I’m not an expert (clearly, since I’m still figuring this out myself), but here are some things I’m trying to help me stay more present:


  • Practice mindfulness: Yeah, yeah, I know what you’re thinking—mindfulness again? But hey, it actually works. And I know it’s particularly hard as an overthinker. Starting with guided meditations is probably the safest bet.


  • Breathing techniques: I’ve been playing around with a couple of these. One is the 4-7-8 technique (I use this randomly throughout the day), and the other is the Wim Hof method (this one requires more time, I do this in the morning and at night before sleep).


  • Mindfulness-Based Stress Reduction (MBSR): So, I found this online program that’s an 8-week thing, and I’m going to give it a go. It was created by Jon Kabat-Zinn, and it’s designed to help with staying present. I’ll let you know if it works. Here’s the link if you want to try it with me. This version is completely free.


  • Social connections and laughter: Look, I’m kind of a lone wolf, so this one’s hard for me. But I’m making an effort to get out more and hang with people. Apparently, laughing with others really helps pull you out of your head and back into the moment.


Who knew?


  • Working out: This one is obvious but important, and also the one I’ve been most consistent with for the past couple of years. The thinking is simple: your mind has to focus on your body’s movement. No fancy tricks here. Bonus points if you push to failure. Why? Because it’s one of those rare moments where you finally take power over your mind and tell it who’s really in charge. It’s liberating, it’s hard, and it’s incredibly gratifying.

Harnessing the Power of Overthinking

So how do we actually turn overthinking into something useful?


Here’s my biggest realization:


Overthinking is really just deep thinking without direction.


The trick is to channel that mental energy toward solving problems that matter. Instead of letting your mind run wild on hypothetical scenarios or past mistakes, give it a challenge that benefits you.


For example, writing has been a huge help for me. When I find myself spiraling, I sit down and pour those thoughts onto paper (or a screen).

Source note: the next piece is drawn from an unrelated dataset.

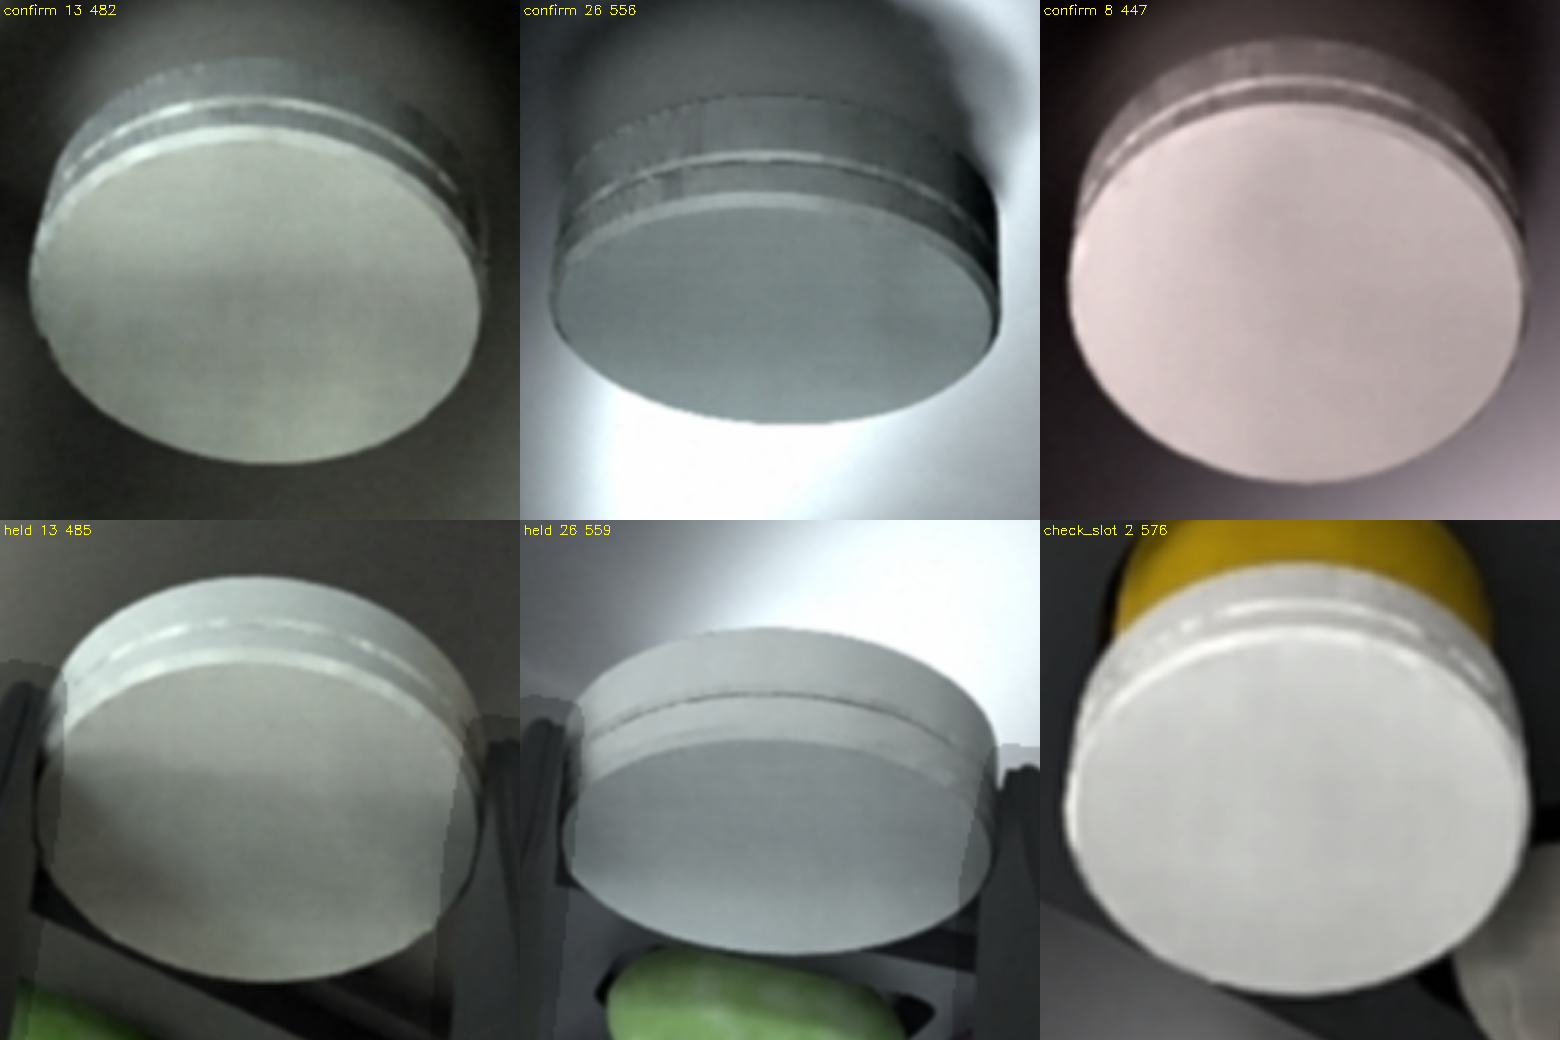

By giving my brain a structured outlet, I can turn that flood of thoughts into something productive. Whether it’s journaling, brainstorming ideas, or working on a creative project, writing helps give my overthinking direction.

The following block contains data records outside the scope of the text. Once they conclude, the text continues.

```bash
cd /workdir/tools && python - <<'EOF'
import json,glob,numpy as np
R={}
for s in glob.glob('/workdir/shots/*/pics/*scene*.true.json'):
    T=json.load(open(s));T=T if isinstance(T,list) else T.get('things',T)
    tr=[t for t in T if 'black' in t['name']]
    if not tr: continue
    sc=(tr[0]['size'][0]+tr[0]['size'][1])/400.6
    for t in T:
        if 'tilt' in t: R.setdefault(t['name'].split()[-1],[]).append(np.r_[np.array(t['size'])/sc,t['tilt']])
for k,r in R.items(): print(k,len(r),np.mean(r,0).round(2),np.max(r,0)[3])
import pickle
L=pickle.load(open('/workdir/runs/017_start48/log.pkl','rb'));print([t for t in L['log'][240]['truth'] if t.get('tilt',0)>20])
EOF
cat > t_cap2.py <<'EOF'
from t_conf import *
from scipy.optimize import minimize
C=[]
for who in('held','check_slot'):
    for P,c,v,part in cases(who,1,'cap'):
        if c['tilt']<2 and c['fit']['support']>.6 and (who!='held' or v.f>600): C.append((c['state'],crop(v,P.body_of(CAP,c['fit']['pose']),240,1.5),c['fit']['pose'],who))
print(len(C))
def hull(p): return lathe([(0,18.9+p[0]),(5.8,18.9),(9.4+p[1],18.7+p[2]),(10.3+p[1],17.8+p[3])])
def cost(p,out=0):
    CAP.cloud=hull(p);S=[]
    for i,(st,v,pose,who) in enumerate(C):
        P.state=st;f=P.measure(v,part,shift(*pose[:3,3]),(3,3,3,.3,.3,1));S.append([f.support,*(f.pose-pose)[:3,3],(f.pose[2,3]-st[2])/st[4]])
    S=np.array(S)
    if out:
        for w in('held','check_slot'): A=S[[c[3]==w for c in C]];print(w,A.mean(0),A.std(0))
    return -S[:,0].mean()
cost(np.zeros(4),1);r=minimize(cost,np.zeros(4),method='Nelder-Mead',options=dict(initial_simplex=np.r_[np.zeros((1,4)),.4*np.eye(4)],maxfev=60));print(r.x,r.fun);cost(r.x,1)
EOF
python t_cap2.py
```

Here are a few other ways to channel it:


  • Creative projects: Got an idea in the back of your mind? Dive into it. Whether it's art, music, or even building something, creativity demands focus and can pull you out of the mental loop.


  • Strategic planning: If you’re constantly analyzing, use that power to plan your next steps—whether it's for work, a side project, or a personal goal. Direct your thoughts into crafting actionable plans.


  • Personal growth: Take that extra time your brain spends thinking and invest it in learning something new. Whether it’s reading a book or taking a course, overthinking can be your brain’s way of searching for progress.


Next time you catch yourself spiraling, ask: What’s a challenge I can apply this thinking power to?


When overthinking has a purpose, it stops being a burden and becomes a superpower.

Final Thoughts

Did I solve all my problems by researching and writing this? Nope, not even close.


But knowing what’s actually happening in the brain gives me a little more control, and that’s something. It reminds me that overthinking isn’t just some random flaw—it’s something that can be harnessed.


Just like you didn’t become an overthinker overnight, learning to manage it won’t happen overnight either.


It’s going to take patience, practice, and consistency.


Your mind is vast, and within that complexity lies your strength. It’s not about silencing the thoughts, but learning to dance with them.